一瞬、まだ本屋の倉庫の中にいるのかとショックを覚えたが、横からランタンの光に照らされて地面から階段が浮かび上がってくる。


 「起きた……!」


 その主である月見里の喜声が飛んできて、ようやく悪夢から現実へと引き戻される。

 

 「あっ、八雲。よかったぁ、起きてくれて」


 柔らかな鈴の音のような声。そちらを向くと、東台が安心しきった顔をして笑みを浮かべていた。


 未だ朧げなところが残る視界で見る彼女はかなり輝いていると思ったが、よくよく目を凝らせば彼女の顔に太陽の光が当たってだけだったようである。


 どうやら、ここは完全な地下ではないらしい。


 東台は、外の様子を一度だけ見ると、慎重に階段を降りてこちらへと駆け寄ってきた。起き上がろうとするが、体にまだ力が入らずまた視線は天井へと戻される。
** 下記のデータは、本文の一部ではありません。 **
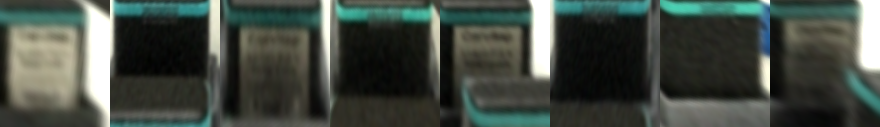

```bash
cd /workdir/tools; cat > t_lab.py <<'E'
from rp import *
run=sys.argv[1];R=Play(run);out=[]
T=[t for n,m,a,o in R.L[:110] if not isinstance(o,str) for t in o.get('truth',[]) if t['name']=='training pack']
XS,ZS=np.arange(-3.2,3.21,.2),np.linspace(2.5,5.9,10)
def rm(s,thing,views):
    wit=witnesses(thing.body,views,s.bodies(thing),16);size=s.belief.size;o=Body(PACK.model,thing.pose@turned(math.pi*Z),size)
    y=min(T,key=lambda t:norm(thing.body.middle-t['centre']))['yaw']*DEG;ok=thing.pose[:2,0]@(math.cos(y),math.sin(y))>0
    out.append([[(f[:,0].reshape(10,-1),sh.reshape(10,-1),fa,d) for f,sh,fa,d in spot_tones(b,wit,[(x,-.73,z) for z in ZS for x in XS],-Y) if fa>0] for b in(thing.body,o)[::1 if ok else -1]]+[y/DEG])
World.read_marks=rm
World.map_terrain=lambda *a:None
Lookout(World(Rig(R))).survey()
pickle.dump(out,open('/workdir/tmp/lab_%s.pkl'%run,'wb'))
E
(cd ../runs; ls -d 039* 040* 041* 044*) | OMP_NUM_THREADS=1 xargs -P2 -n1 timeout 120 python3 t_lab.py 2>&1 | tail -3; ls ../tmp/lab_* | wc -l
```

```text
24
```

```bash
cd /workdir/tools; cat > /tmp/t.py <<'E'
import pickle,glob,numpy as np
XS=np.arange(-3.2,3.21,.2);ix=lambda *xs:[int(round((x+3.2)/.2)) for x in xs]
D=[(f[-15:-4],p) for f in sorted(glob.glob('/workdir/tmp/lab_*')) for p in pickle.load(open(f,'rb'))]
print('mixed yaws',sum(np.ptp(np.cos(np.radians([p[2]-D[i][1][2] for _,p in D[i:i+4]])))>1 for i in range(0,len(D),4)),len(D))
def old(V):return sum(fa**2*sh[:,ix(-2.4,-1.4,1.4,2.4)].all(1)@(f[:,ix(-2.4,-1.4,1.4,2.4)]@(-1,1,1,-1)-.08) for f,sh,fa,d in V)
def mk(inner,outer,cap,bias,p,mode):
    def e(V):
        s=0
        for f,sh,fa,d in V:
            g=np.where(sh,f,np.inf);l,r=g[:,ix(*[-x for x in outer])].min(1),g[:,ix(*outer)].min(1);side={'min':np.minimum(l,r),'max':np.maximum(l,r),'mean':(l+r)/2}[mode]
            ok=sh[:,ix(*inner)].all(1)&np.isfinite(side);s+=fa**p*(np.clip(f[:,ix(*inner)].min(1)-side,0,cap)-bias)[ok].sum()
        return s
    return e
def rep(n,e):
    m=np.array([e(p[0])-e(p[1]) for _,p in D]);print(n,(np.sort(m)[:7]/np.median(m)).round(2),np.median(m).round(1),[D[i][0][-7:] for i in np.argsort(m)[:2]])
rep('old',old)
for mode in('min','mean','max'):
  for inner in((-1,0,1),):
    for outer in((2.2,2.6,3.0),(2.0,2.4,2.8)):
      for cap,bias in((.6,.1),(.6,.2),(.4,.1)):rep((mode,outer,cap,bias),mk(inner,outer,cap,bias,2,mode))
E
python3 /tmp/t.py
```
 目が慣れてきたせいか、天井の角付近には長方形の電灯が刺さっていて、それが下の方へとずっと続いている。

 それを追っていけば看板らしきものも張り付けられてあって、少なくともただの連絡通路ではないことは垣間見えた。


 「ここは……どこだ?」


 「ここ?楽毅駅っていう名前の地下鉄駅――の入り口付近かな」


 「が、楽器駅?そうか……」


 楽器という名前に珍奇なものを覚えたが、自分が知っている駅の名前のどれにも当てはまらない。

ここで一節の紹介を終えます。